Ever since I've been working on the plane out in the hangar, I've been plagued by two things: recalcitrant longerons that have to date proven impervious to every manner of force I've been able to apply in trying to get the angle to open to an apparently unattainable 5.4 degrees, and even more annoying, a cricket in the back corner, hidden behind some piles of detritus that somehow landed in my hangar on moving day seven years ago. I figured the longeron problem was solvable (others have, after all, managed to get it done) but the cricket problem seemed hopeless. He'd go quiet as soon as I got near enough to pinpoint his location, and even had I been able to lay my eyes on him, they're nimble little critters and very hard to catch. Well, let's not dance around the issue; I didn't want to catch him, I wanted to flatten him under the bottom of my shoe.

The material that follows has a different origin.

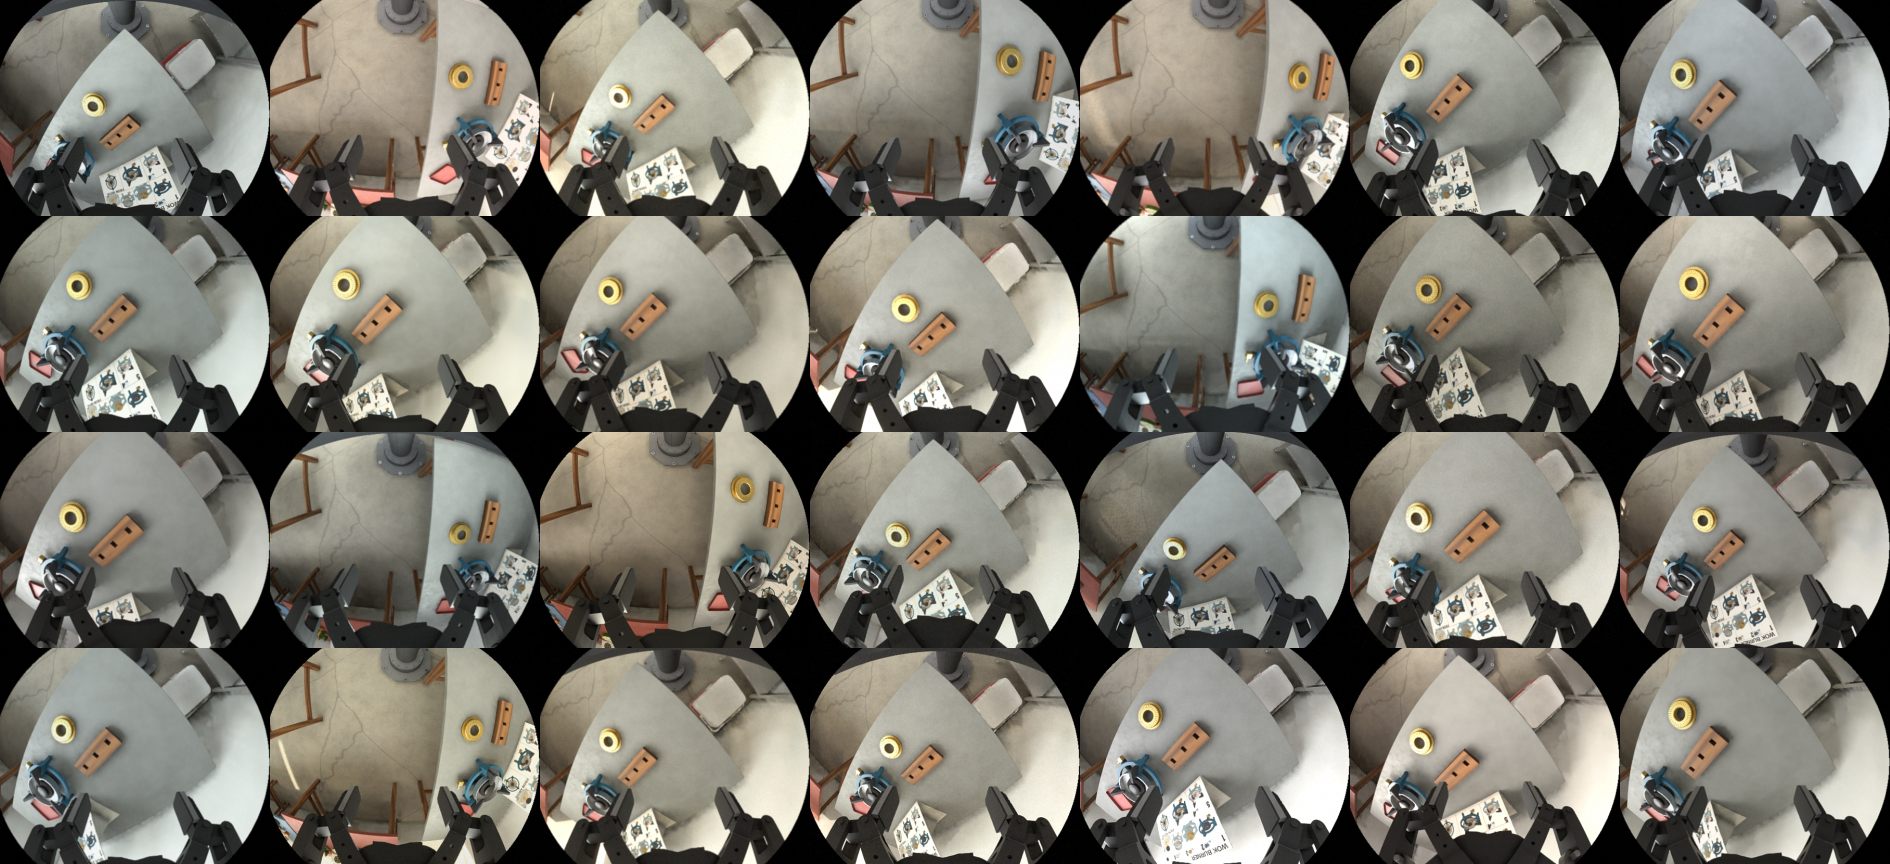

I stopped by Lowe's after work to look into some of the options available for working on the longerons. I ended up buying a 4 lb. engineer's hammer, thinking someone as smart as an engineer could surely craft a more suitable pounding device than the ridiculous orange monstrosity I had picked up at Harbor Freight. Then I realized that they probably meant a train engineer's hammer, but it didn't matter. It felt much heftier than the orange one. Both are ostensibly 4 lbs. and even given that all sizes and weights of Harbor Freight tools are approximate, the metal engineer's hammer felt much, much heavier. To hedge my bets, I also found a 3/8" steel pipe coupling to use in case the new hammer failed as spectacularly as every hammer that has preceded it has. I even remembered to pick up a length of poly rope to practice tying sailing knots with.
I only forgot one thing: cricket poison.
Back at the hangar, I pounded futilely on the longeron piece which was snuggled under the protective umbrella of the scrap piece that I had cut off earlier. This was a healthy dose of "fail," and it certainly didn't help my mood that the noise of the pounding didn't even cover the mocking chirps of the dratted cricket. Fail, fail, FAIL! I'm started to believe that the problem is not with the hammer; I think it is the resilience of the wooden top of the workbench. It was absorbing all of the energy.
Humbled by my inability to make even the least bit of progress on the longeron and getting pretty close to going absolutely homicidal on that accursed cricket, I decided to try the vise/pipe coupling method. If that didn't work, well, I'd just go home and mow the yard. Here's the set-up:
The coupling. Naturally since it was Lowe's, it was nowhere near where it should have been on the shelf if they were using any numbering system familiar to an inhabitant of planet Earth, but at least it was in a bag with a bar code on it so they'd know the price of it at the checkout. The odds against that are so high that I can't fathom them. Someone must have snuck it in from Home Depot.
Being a bit shy about experimenting with the long longeron piece, I tried the short sacrificial piece first. With everything in place, I cranked and cranked and cranked on the vise until I could crank no more. I took the part out, measured it against the angle measuring doohickey, and found that with my extreme efforts I had managed to successfully preserve a pristine 90 degree angle.
That was it. The big guns were coming out. One. More. Try. I put the coupling and the scrap back in the vise, cranked and cranked and cranked until I could crank no more. Then I took the bright neon orange mallet and whacked the hell out of the vise cranky thingy. Again. And again. And again. Then I took the scrap out and measured it against the 95.4 angle on the angle measuring doohickey:
SUCCESS!!
As I was patting myself on the back (figuratively) and enjoying (somewhat) the enthusiastic cheering of the cricket, I noticed that I had an audience. I had almost stepped on a robin. She was completely unafraid of me and hopped around behind me, watching what I was doing. I tried shooing her out a few times, but she'd just go sit under a workbench or the big toolbox until I stopped, then come out again. I decided to ignore her and deal with evicting her later.
Back to work, I loaded up the longeron for the angle-opening process.
I went through the same cranking, cranking, cranking, pounding, whacking, beating process again. It was hard to see if I was making progress without having to remove the longeron from the vise, so I just measured with the piece of scrap to see how much progress I had made.
I finished up the longeron and decided to call it quits for the night. Emotionally drained and a little tired of the longeron bending, I did some work on the fuel system that I had discussed with loyal reader Joe from Utah. That wasn't much fun either and when I finally got it done and realized that I was drenched in sweat, I decided to finish up and head home. All that was left to do was round up the robin and herd her out of the hangar.
She was nowhere to be found. And as I was looking for her behind boxes and under tables and failing to find her anywhere, I realized something.
The chirping of the cricket had stopped.
I hope she enjoyed the meal.
1 comment:
Love your blog! I am about to order an RV-12 and get started, so keep posting. I live a mile out in the country in northern Arkansas and have a workshop / garage. On a couple of occasions, birds have come in and behaved as you say - no fear of the human. The reason? A hawk circling outside!